Wisely, the judge avoided the trap of defining, let alone implementing, what dignity means in this situation. He said that given the differing views, he would “not presume to adopt some supposedly objective concept of dignity to determine her best interests.

In short, dignity simply did not help answer the best interests question one way or the other.

Parental and Family Rights

One of the experts supporting Pippa’s mother’s view of best interests said that it was for parents to decide where their child died: ““It is their right to determine the three most important things: when, how and where does death occur.””

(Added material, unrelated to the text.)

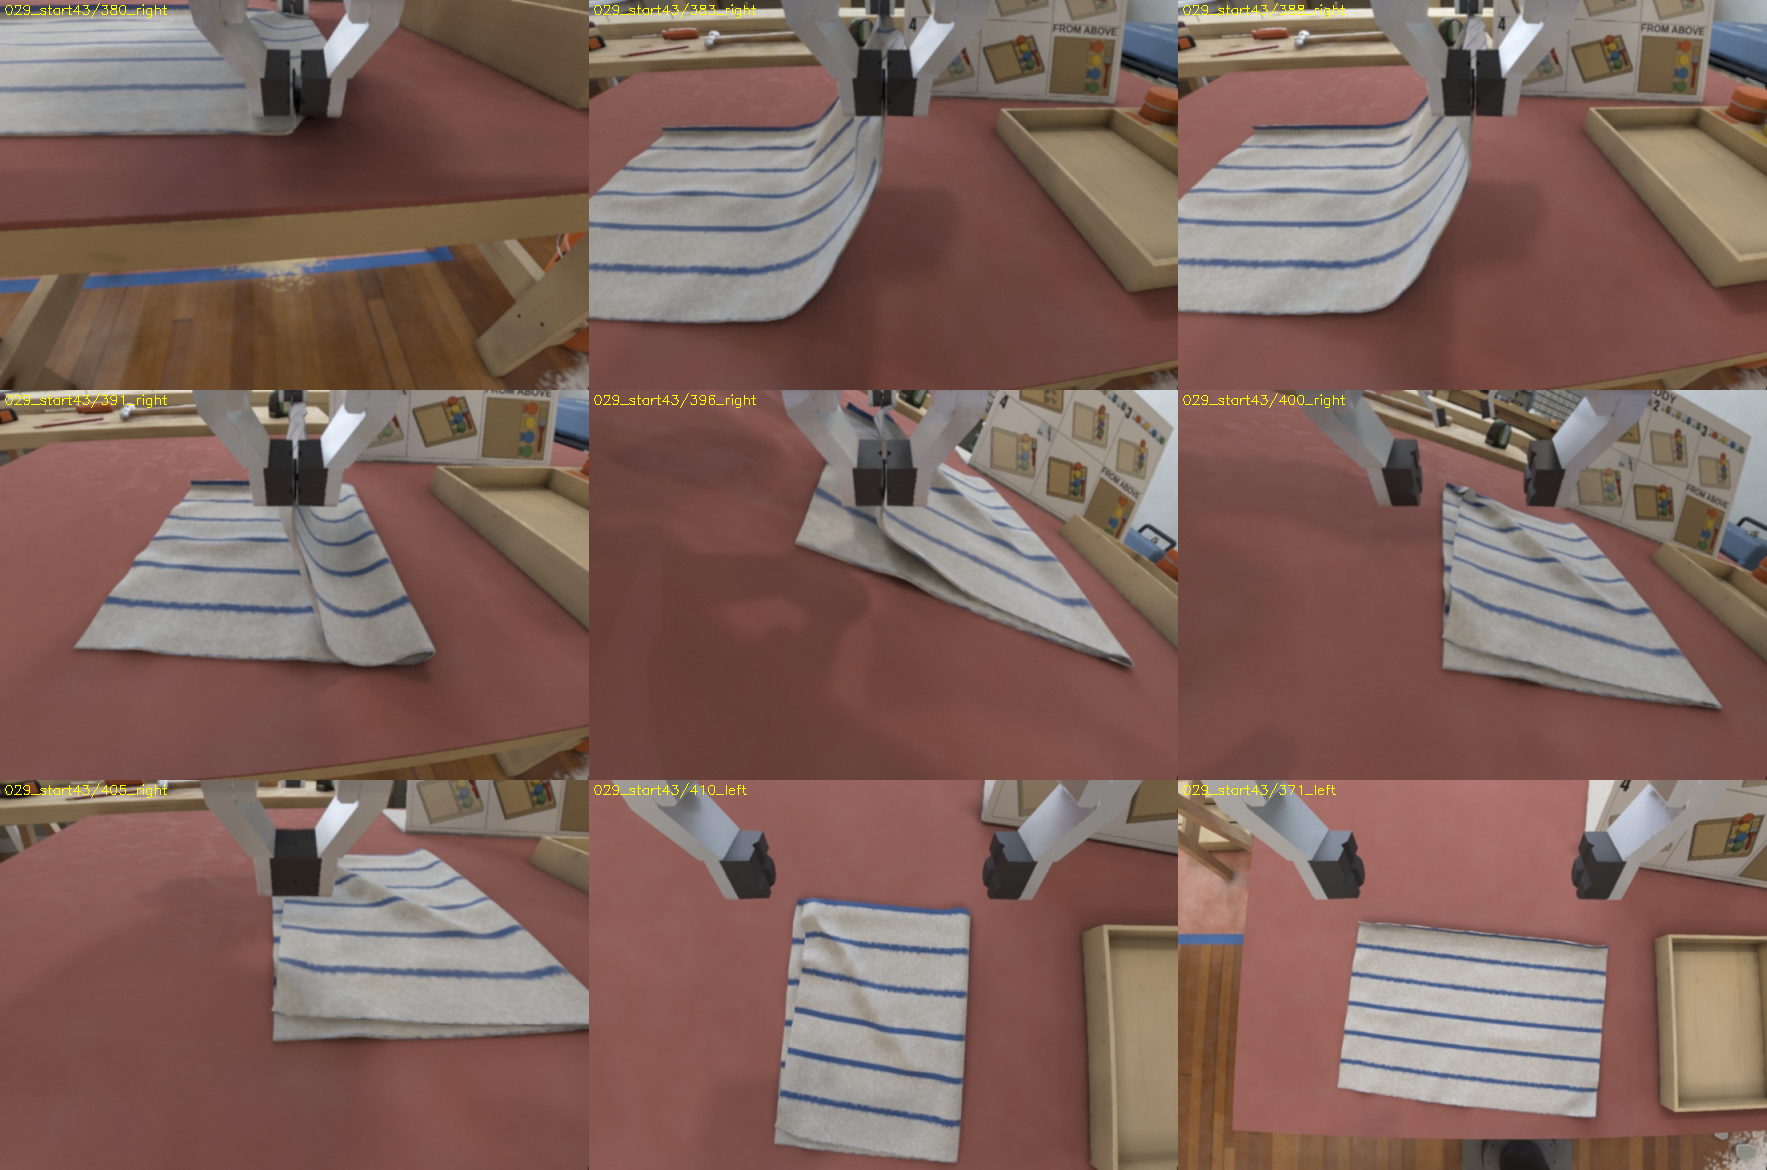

That expert’s view (which reads more like a legal submission) got an emphatic thumbs down from the judge. Yes, doctors must consider the family’s wishes and, where possible, work consensually with the family. But it is the cases where working consensually isn’t possible that come to court. In court:

The law is clear: in these cases it is not a parent’s right to determine when, how and where death occurs, or whether life sustaining treatment should be prolonged. Nor do I accept that the court should consider Pippa’s interests through the prism of her mother’s interests: the court is concerned with Pippa’s best interests which must be assessed from her perspective, not from anyone else’s viewpoint.

Again, he returned to the fact that the court is concerned with the child first and foremost:

Dr Playfor, Dr Wallis, and many other people might think that when a child can feel no pain, the courts should seek a solution that gives the most comfort to the child’s family, and that there is a cruelty in depriving them of that comfort and curtailing the life of the child they cherish. But the law seems to me to be clear that the benefits that Pippa has brought, and may continue to bring, to others, and the satisfaction of the wishes of a child’s family, are not the focus of the court’s attention. It is her welfare that is paramount, not the welfare of others, and her best interests that are the court’s concern.